You’ll be stunned by the million-dollar transformation of this once-empty lot next to a Ridgewood school

Photos courtesy of The Trust for Public Land and New York City

The once-barren asphalt lot at P.S. 75 in Ridgewood has been transformed into a state-of-the-art playground complete with a unique green infrastructure.

The School Construction Authority (SCA) joined with the Department of Environmental Protection (DEP) — partnering with the Department of Education (DOE) — to bring this new schoolyard to life for the 500 pre-K to 12th grade students who will be using the park.

The 1-acre playground, located at 16-66 Hancock St., includes several green infrastructure elements, including specialized plantings and shade trees, porous pavement and permeable pavers, and a new synthetic turf field made of woven polyester filaments featuring a broken stone storage layer and perforated distribution pipes to promote infiltration.
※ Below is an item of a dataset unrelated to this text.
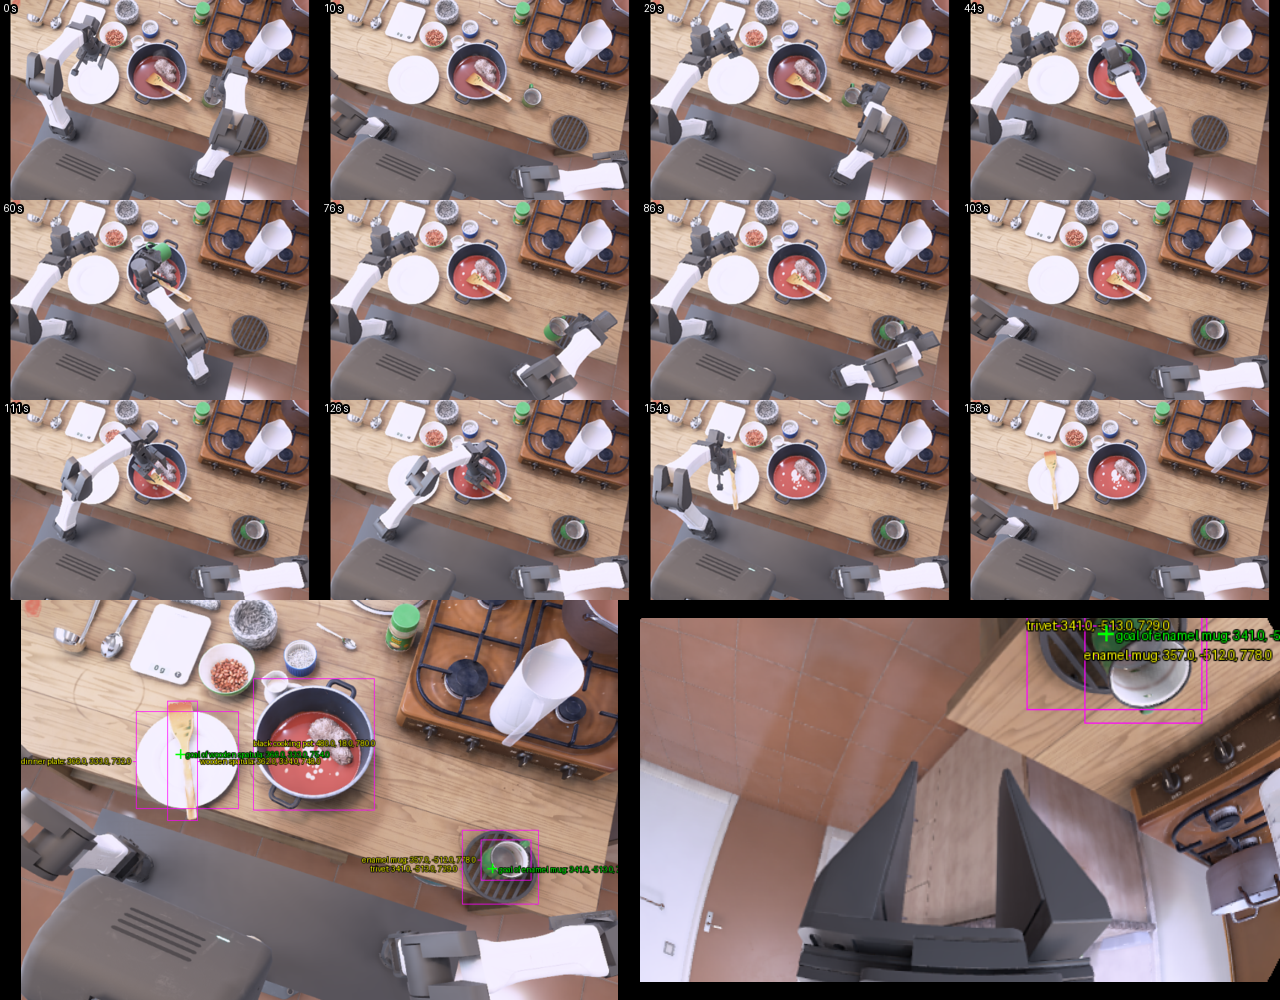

These features will help capture more than 375,000 gallons of stormwater runoff each year.

Photo courtesy The Trust for Public Land and New York City.
Photo courtesy The Trust for Public Land and New York City.
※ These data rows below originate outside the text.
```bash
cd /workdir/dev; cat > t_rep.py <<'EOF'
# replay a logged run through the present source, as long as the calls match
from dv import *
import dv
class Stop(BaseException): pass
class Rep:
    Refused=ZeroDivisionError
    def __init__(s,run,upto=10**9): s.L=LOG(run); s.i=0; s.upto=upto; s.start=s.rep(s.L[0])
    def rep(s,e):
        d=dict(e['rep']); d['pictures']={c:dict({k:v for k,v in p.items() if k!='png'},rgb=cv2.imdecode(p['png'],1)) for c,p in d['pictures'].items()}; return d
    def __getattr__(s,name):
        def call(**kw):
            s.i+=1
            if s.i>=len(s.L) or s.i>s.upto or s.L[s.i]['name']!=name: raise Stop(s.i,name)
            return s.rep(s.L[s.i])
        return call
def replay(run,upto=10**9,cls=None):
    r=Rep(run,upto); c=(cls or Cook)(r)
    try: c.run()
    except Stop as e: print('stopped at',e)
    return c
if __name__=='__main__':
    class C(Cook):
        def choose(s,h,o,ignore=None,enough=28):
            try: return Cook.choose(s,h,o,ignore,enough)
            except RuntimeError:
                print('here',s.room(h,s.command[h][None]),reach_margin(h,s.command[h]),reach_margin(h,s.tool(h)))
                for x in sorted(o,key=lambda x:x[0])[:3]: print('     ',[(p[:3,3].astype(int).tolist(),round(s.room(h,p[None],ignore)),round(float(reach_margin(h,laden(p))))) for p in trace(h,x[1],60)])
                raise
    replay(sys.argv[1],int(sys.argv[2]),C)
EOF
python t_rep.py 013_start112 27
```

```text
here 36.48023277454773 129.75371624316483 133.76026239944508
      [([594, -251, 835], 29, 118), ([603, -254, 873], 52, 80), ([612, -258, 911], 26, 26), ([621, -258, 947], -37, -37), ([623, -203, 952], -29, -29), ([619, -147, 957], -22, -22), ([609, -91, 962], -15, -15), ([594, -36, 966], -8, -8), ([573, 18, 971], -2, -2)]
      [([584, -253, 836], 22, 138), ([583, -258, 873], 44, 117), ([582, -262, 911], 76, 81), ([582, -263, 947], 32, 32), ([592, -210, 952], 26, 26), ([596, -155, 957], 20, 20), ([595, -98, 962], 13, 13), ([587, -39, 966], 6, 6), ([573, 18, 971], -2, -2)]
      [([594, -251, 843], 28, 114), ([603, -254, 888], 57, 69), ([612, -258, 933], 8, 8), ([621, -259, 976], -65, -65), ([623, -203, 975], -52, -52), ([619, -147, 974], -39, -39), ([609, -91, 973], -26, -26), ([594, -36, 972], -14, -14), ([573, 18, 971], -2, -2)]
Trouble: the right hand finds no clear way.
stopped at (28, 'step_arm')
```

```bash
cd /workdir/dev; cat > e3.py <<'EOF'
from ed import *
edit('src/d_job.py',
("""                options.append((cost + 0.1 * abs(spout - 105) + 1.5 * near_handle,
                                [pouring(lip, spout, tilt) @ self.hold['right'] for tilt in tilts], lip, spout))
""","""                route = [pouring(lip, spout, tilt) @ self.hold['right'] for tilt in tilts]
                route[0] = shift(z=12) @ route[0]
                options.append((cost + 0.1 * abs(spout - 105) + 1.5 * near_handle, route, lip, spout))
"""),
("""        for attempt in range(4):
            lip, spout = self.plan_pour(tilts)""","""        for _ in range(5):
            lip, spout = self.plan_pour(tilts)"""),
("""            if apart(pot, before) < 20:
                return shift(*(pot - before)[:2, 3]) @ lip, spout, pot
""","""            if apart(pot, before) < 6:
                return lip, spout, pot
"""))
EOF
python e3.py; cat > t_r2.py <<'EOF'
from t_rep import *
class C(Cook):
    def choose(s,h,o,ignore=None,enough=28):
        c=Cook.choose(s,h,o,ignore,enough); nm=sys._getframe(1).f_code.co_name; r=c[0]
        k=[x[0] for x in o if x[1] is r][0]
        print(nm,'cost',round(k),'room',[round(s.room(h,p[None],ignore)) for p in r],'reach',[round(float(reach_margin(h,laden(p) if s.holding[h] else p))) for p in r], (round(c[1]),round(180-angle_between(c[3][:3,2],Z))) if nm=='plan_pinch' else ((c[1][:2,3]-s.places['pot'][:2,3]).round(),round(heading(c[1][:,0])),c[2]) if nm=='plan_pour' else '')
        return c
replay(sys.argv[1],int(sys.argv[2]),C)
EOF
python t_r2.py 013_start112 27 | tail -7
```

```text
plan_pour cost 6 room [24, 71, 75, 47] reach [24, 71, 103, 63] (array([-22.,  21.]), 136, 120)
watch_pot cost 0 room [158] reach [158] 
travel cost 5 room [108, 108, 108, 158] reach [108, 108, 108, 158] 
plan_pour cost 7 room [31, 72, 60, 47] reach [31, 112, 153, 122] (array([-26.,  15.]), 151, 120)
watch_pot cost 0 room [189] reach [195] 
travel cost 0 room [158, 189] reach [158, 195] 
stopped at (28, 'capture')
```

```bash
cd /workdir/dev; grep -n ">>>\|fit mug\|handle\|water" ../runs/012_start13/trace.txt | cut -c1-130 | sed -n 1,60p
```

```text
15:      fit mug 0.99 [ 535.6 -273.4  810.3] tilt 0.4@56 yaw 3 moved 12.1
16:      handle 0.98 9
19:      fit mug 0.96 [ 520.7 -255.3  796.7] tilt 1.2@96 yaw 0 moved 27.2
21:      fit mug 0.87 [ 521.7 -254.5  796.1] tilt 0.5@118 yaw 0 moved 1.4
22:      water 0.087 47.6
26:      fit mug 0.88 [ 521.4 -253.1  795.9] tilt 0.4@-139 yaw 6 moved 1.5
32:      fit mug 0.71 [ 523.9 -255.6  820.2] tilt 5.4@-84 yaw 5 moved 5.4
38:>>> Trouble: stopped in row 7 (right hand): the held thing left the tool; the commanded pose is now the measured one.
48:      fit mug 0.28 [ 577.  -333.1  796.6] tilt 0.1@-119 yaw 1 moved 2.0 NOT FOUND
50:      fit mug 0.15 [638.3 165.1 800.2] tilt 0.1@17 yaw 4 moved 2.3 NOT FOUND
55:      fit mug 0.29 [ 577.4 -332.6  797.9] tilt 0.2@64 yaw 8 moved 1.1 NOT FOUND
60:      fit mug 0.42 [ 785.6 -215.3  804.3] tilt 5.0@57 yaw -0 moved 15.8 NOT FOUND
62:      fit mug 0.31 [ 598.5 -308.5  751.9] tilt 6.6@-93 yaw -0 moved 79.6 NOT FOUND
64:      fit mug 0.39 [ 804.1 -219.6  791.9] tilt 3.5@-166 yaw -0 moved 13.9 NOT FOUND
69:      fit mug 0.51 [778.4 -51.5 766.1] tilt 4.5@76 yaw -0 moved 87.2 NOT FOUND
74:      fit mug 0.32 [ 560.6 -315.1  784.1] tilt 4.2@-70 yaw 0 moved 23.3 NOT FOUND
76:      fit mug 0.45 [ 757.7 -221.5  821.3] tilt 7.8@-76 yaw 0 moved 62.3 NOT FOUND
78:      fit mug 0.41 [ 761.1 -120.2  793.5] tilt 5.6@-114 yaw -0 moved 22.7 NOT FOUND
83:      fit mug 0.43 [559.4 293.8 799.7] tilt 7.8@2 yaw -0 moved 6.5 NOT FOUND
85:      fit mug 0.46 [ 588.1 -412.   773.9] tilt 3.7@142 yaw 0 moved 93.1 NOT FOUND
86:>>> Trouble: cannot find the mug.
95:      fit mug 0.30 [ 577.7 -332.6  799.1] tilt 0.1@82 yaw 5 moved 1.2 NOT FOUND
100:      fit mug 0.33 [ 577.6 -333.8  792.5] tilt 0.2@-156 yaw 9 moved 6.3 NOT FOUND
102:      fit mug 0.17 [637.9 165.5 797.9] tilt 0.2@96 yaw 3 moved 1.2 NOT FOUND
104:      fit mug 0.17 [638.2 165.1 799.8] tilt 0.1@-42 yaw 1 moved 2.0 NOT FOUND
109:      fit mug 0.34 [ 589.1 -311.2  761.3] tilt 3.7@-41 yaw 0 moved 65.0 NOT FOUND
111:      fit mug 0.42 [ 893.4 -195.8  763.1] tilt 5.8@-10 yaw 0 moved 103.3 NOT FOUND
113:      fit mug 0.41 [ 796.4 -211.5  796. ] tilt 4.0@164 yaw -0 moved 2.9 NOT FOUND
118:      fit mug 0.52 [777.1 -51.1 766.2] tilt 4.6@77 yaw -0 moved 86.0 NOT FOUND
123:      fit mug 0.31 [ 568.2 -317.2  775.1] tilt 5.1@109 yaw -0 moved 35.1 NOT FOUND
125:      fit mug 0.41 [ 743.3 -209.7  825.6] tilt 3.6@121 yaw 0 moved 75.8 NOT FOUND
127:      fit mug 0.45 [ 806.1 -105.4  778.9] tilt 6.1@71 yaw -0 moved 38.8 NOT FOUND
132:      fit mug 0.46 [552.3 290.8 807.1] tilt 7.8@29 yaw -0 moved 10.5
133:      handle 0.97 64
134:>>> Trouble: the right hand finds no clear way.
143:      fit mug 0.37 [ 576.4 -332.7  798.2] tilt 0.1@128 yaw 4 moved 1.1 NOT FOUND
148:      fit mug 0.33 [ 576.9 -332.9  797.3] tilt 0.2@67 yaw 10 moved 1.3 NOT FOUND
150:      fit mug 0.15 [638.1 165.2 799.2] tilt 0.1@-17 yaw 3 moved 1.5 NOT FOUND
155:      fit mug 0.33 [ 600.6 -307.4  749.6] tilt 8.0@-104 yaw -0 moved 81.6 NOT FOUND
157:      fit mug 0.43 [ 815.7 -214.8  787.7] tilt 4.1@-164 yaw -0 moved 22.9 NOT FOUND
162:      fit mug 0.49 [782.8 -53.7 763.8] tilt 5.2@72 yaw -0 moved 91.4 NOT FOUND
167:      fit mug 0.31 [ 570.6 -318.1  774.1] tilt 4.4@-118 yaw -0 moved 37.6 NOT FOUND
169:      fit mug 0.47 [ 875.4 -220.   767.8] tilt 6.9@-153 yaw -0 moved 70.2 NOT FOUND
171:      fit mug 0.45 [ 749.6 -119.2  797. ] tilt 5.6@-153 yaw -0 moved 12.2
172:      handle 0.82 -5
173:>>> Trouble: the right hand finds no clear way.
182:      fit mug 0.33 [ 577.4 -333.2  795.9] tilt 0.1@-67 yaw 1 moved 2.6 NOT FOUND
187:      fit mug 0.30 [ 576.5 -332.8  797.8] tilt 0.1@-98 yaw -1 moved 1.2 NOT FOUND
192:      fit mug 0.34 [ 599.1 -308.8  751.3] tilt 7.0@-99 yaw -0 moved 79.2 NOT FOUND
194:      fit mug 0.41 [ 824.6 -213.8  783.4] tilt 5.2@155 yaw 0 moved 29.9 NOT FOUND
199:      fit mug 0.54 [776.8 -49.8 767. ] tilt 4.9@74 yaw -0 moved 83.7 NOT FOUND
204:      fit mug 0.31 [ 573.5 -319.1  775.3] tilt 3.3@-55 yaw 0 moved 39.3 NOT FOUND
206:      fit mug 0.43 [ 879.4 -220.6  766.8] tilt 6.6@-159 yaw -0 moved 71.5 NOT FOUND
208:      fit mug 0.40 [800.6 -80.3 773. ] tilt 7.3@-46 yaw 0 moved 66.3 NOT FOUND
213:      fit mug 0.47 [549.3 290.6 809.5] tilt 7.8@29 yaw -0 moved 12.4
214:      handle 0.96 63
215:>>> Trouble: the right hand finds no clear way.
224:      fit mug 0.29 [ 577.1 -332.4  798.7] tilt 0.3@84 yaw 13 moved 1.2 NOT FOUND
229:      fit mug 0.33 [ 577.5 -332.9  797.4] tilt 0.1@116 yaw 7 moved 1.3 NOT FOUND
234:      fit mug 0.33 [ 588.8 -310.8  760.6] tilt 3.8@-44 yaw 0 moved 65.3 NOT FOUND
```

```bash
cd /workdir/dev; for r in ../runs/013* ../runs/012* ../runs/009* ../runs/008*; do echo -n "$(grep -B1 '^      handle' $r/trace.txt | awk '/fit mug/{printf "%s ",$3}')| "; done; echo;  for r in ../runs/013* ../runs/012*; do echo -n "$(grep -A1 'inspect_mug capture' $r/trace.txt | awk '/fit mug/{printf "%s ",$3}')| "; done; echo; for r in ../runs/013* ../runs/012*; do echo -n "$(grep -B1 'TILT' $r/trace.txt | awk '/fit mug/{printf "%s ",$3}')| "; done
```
Another unique aspect of this playground is that it was funded by an innovative public-private partnership, with a private donation from funders to The Trust for Public Land NYC Playgrounds program, and public funding from Councilman Antonio Reynoso and the DOE, DEP and SCA.

The total cost of the playground is a little over $1 million, including $795,000 for construction and $333,000 for design, community engagement and environmental education.

“This new playground will provide students at P.S. 75 and the broader community with a new outdoor space to learn and play,” said Schools Chancellor Carmen Fariña. “We’re grateful to the Trust for Public Land and the Department of Environmental Protection for their partnership on this project, and look forward to continuing to work together to create more green spaces for students across the cities.”

In order to create the design for the playground, The Trust for Public Land NYC Playgrounds went to the people who would be using the space the most: the children.

Students from P.S. 75 spent three months helping to plan the new playground, which features a large piece of play equipment, a turf field, a running track, an outdoor classroom, color seal art designed by the students, a stage, a garden, trees, a drinking fountain and seating.

“I am so pleased that I was able to help support the construction of this new playground for the children of P.S. 75Q and the Ridgewood community,” Reynoso said. “It’s so unique not only because it provides a much-needed playground for the students and addresses the lack of green infrastructure in our community at the same time, but also because the students were able to have a direct role in the design.”

The playground will also operate as a public open space during weekends, holidays and school vacations.